- Episode no.: Season 35 Episode 1
- Directed by: Steven Dean Moore
- Written by: Cesar Mazariegos
- Production code: OABF18
- Original air date: October 1, 2023

Episode chronology
| ← Previous "Homer's Adventures Through the Windshield Glass" | Next → "A Mid-Childhood Night's Dream" |
- The Simpsons season 35

= Homer's Crossing =

"Homer's Crossing" is the season premiere of the thirty-fifth season of the American animated television series The Simpsons, and the 751st episode overall. It aired in the United States on Fox on October 1, 2023. The episode was directed by Steven Dean Moore and written by Cesar Mazariegos.

In this episode, Homer becomes a crossing guard but begins to abuse his powers. The episode received positive reviews.

== Plot ==
When Otto disappears with the school bus after taking drugs, a meeting is held to decide whether to force parents to drive their children to school or let them walk. They choose to let the children walk to school, and Homer accidentally volunteers to become a crossing guard. At the power plant, Homer realizes that his workstation is fake because his co-workers do not trust his skills. On his first day as a crossing guard, the children laugh at him, but he saves Ralph from being run over in the street.

Homer becomes a hero for saving Ralph, and Mayor Quimby gives Homer funding for himself and to hire more people. Homer's team begins to control the crosswalk, preventing anyone, including Chief Wiggum, from crossing without their permission. One day, when several major events at Springfield Elementary School happen at once, the crossing guards cannot handle the chaos. At a town meeting, Homer claims that he can prevent the issue from happening again by receiving more funding. Although Chief Wiggum protests, Quimby agrees with Homer.
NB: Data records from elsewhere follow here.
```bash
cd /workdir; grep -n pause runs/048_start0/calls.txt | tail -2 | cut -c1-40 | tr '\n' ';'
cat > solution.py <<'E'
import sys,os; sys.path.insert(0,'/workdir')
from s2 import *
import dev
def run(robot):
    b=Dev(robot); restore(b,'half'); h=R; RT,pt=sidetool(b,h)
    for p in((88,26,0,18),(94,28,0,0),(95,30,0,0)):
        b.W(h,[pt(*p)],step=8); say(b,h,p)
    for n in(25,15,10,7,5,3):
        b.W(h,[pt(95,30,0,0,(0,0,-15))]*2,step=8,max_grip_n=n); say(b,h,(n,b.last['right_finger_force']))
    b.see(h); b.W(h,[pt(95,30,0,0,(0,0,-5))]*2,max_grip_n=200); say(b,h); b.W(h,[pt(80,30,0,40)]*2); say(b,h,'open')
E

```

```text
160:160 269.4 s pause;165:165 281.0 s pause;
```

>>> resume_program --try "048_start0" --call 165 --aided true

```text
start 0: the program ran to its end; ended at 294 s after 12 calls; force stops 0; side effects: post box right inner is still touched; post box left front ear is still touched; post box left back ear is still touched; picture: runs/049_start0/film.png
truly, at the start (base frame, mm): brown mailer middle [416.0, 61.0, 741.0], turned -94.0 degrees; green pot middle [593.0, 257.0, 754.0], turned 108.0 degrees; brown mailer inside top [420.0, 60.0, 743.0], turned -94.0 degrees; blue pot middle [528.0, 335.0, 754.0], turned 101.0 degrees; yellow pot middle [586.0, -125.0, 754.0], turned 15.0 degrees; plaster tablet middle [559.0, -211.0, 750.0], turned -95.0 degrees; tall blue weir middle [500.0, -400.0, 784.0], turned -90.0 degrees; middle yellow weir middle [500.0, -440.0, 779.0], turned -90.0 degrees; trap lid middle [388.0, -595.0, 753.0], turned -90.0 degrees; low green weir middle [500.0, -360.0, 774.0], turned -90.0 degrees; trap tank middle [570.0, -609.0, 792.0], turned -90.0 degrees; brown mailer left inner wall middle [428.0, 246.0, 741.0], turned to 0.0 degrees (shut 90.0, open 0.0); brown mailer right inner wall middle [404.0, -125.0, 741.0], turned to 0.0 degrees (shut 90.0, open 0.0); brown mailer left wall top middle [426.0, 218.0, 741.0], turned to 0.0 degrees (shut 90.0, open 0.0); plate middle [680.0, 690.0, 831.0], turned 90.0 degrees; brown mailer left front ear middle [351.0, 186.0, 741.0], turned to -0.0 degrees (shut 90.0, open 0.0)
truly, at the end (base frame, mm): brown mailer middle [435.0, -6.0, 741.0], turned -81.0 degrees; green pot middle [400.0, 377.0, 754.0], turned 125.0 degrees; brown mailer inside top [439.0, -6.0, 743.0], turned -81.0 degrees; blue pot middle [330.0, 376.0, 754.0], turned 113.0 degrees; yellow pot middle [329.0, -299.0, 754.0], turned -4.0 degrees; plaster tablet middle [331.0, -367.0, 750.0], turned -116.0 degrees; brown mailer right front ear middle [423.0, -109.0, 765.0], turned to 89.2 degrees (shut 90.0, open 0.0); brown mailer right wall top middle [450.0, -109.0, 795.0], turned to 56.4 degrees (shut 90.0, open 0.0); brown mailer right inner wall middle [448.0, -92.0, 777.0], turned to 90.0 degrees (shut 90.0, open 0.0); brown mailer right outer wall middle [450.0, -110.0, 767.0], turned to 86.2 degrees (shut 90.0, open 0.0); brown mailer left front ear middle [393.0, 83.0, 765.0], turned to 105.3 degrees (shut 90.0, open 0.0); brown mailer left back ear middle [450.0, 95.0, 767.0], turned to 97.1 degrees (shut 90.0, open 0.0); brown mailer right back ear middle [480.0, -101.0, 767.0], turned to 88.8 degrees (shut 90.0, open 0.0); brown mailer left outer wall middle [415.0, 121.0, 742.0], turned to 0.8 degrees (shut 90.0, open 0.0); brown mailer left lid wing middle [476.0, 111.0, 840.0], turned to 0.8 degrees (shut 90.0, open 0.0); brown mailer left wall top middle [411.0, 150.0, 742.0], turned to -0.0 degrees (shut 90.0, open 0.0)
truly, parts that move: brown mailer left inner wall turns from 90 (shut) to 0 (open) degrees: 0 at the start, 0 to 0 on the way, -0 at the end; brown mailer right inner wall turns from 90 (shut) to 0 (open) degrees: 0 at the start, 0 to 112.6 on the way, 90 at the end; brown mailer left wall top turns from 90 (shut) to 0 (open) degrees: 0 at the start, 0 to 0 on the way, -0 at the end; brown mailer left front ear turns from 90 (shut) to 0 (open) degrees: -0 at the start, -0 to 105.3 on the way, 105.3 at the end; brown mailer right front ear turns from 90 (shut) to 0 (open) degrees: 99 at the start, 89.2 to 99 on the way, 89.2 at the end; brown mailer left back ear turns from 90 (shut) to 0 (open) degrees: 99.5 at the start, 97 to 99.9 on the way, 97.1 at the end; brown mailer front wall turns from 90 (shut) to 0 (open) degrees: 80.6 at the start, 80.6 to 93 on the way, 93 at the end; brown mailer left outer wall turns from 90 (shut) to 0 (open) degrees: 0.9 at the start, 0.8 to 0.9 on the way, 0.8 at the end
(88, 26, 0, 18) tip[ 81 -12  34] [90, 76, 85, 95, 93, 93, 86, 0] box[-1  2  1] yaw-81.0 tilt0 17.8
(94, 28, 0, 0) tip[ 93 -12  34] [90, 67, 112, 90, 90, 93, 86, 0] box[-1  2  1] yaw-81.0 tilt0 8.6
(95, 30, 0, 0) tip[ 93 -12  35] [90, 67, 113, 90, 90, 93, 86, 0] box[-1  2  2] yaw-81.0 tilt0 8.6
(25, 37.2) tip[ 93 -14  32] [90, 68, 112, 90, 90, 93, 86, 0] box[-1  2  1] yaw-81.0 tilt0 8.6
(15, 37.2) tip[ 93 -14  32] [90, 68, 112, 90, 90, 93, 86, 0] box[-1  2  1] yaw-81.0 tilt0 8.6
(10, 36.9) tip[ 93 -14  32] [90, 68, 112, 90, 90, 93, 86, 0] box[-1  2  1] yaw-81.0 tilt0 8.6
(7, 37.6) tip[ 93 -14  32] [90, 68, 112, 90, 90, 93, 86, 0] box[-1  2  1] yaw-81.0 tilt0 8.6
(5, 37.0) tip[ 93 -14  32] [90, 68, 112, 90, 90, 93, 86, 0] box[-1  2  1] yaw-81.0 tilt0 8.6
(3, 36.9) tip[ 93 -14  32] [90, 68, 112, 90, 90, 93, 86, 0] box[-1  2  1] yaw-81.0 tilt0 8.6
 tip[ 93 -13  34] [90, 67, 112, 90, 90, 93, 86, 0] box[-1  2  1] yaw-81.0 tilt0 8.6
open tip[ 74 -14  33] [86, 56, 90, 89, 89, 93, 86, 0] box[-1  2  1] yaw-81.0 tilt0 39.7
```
Homer begins to buy weapons and demands free meals from restaurants. When Quimby tries to reduce the crossing guard budget, Homer threatens Quimby. Wiggum and the police decide to fight Homer and the crossing guards in the street. However, Otto returns and hits Homer with the school bus. The police decline to arrest Otto. In the hospital, Lisa hopes that Homer learns from the experience.

== Production ==
The episode was previewed in a lengthy trailer for Season 35 on September 11, 2023.

==Release==
The episode aired simultaneously in the United States in all time zones at 8 PM ET/5 PM PT.

== Reception ==

=== Viewing figures ===
Leading out of an NFL doubleheader, the episode earned a 1.1 rating with 3.58 million viewers, which was the most-watched show on Fox that night.

=== Critical response===
John Schwarz of Bubbleblabber gave the episode a 7 out of 10, he liked the gags and a fight scene similar to one from Anchorman: The Legend of Ron Burgundy (2004) but criticized the perceived decline of Julie Kavner's Marge Simpson and Harry Shearer's Otto voices.

Michael Boyle of /Film thought the episode was an entertaining way to comment on the topic of police funding. He highlighted the scene where Mayor Quimby gives more money to Homer in order to fix the crossing guard issues.

John Anderson of The Wall Street Journal liked the episode's dialog and visual jokes. He pointed out the meeting of the two qualities with the joke about the "Brunchhausen by Loxy" restaurant.